Testing Lowers Standards

Have Gilbert and OfSTED had an epiphany and seen the light? Or knowing that her days as honcho are numbered is she getting her own back?

Scrooge Humbug

For an organisation so determined to kowtow to politicians and hold on to power and funds, today’s Successful Science report is quite remarkable.

In its report based on the findings from 94 primary schools, 94 secondary schools, two special schools and 31 colleges visited between 2007 and 2010, OfSTED announced not only that “the quality of science education has improved over the past three years” but also that “the removal of the requirement for statutory tests in science at the end of Key Stages 2 and 3 has helped schools to avoid an undue concentration on revision in Years 6 and 9 and freed teachers to be innovative in planning their teaching and in enriching the science curriculum.”

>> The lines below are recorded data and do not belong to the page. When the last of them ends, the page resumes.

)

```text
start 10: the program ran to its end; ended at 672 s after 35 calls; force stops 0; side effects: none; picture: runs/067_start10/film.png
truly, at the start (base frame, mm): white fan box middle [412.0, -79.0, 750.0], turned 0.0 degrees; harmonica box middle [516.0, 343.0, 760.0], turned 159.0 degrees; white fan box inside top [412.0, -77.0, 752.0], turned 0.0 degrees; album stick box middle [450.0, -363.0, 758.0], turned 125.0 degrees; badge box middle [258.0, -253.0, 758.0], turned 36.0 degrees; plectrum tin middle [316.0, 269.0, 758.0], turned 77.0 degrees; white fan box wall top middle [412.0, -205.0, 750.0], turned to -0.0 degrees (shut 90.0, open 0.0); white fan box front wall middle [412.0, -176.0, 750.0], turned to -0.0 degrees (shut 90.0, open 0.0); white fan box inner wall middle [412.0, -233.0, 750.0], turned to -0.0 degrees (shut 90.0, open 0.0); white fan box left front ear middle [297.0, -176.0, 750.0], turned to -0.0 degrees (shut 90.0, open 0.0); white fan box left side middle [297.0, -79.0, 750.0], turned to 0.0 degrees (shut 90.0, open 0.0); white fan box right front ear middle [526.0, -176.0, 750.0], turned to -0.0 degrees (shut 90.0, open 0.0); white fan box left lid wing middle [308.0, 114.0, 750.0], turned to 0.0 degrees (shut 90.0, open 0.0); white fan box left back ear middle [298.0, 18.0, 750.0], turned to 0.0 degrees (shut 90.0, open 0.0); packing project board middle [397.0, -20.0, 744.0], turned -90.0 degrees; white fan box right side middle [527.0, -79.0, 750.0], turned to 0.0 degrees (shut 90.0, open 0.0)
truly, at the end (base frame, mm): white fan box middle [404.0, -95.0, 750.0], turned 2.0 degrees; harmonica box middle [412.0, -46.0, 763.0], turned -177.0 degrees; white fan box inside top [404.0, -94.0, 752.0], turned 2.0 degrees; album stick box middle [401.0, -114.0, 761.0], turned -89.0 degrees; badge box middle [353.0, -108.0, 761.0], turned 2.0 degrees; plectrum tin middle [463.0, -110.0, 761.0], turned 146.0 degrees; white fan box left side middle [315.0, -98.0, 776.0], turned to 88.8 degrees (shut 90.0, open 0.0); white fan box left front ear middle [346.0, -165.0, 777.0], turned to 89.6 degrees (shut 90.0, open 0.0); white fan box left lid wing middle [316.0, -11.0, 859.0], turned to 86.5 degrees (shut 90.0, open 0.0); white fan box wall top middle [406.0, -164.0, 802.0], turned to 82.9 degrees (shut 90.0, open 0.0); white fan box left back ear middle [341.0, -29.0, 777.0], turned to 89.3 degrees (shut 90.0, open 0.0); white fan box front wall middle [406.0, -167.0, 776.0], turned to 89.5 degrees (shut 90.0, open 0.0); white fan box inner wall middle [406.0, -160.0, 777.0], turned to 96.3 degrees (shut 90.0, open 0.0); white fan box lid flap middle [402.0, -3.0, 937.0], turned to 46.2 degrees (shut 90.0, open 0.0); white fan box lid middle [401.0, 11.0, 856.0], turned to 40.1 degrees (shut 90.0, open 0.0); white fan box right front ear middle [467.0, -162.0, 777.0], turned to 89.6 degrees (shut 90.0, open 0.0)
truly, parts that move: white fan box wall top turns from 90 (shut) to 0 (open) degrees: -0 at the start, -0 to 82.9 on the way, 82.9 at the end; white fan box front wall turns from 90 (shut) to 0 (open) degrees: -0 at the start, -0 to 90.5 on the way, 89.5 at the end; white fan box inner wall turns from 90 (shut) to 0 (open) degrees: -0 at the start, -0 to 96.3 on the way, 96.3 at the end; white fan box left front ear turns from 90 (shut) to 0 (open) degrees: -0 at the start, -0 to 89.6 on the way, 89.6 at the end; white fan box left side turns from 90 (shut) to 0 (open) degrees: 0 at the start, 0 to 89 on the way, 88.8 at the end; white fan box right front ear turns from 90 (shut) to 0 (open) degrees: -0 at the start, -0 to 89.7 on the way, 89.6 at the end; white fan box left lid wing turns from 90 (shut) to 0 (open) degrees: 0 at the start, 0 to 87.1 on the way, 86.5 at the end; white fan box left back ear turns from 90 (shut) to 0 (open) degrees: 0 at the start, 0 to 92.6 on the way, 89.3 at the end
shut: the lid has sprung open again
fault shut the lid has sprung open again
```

Just in case you didn’t believe us the first time, the report says and we repeat the end of Key Stage 2 and 3 testing in science has meant teachers rather than teach to the test have been free to do what they were trained to do (i.e. teach) and science lessons and learning has significantly improved.

So, standardised testing isn’t the best way of raising standards, says Gilbert. We’re sure Gove didn’t like that. How can politicians keep harping on about SATS and other forms of standardised tests when the Government’s own inspection police say we’re better of without them?

Quite incredible. And long overdue.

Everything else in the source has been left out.